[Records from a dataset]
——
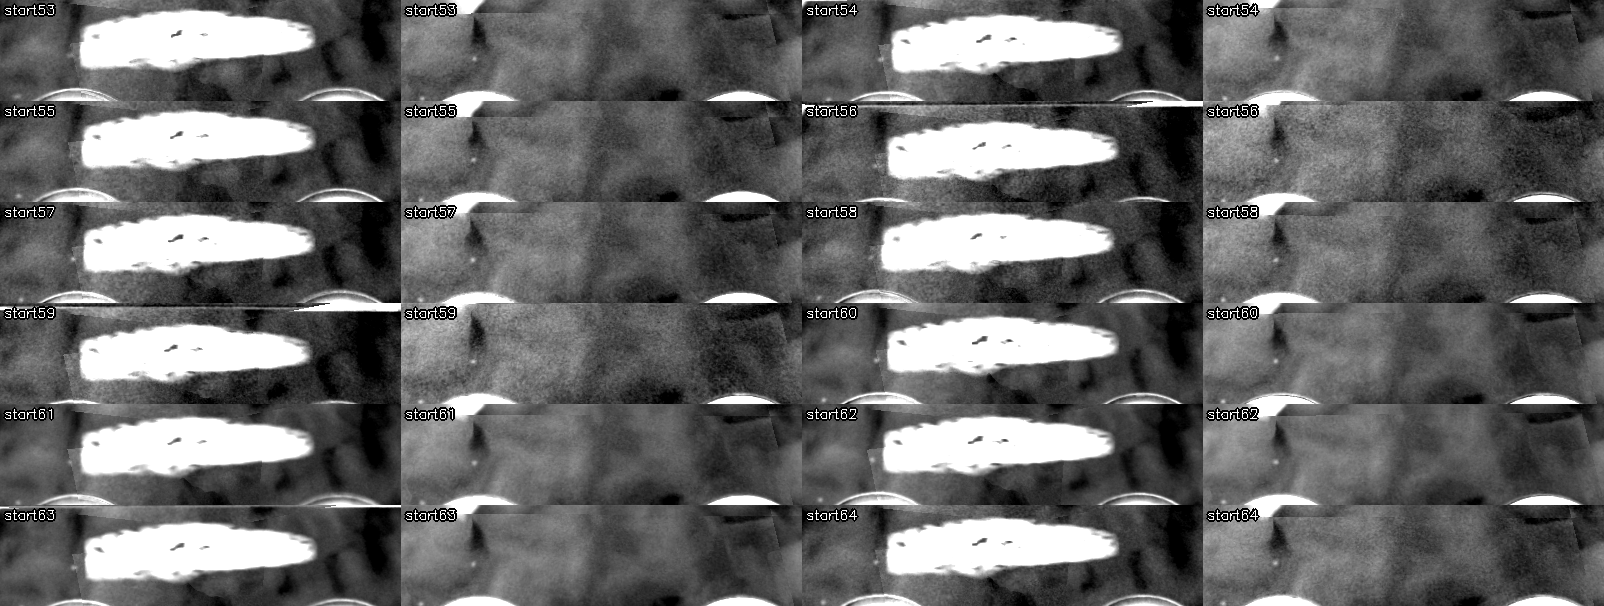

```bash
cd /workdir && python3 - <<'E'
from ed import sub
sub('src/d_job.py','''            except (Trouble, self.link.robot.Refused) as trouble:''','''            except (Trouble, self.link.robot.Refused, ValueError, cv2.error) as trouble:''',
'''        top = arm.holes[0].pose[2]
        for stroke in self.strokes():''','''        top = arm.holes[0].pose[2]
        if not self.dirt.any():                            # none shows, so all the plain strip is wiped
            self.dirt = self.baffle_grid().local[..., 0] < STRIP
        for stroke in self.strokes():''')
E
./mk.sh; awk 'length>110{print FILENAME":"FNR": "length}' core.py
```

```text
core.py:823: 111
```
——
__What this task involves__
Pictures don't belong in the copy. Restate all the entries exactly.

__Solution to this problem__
```bash
cd /workdir && python3 - <<'E'
from ed import sub
sub('src/d_job.py','''            except (Trouble, self.link.robot.Refused) as trouble:''','''            except (Trouble, self.link.robot.Refused, ValueError, cv2.error) as trouble:''',
'''        top = arm.holes[0].pose[2]
        for stroke in self.strokes():''','''        top = arm.holes[0].pose[2]
        if not self.dirt.any():                            # none shows, so all the plain strip is wiped
            self.dirt = self.baffle_grid().local[..., 0] < STRIP
        for stroke in self.strokes():''')
E
./mk.sh; awk 'length>110{print FILENAME":"FNR": "length}' core.py
```

```text
core.py:823: 111
```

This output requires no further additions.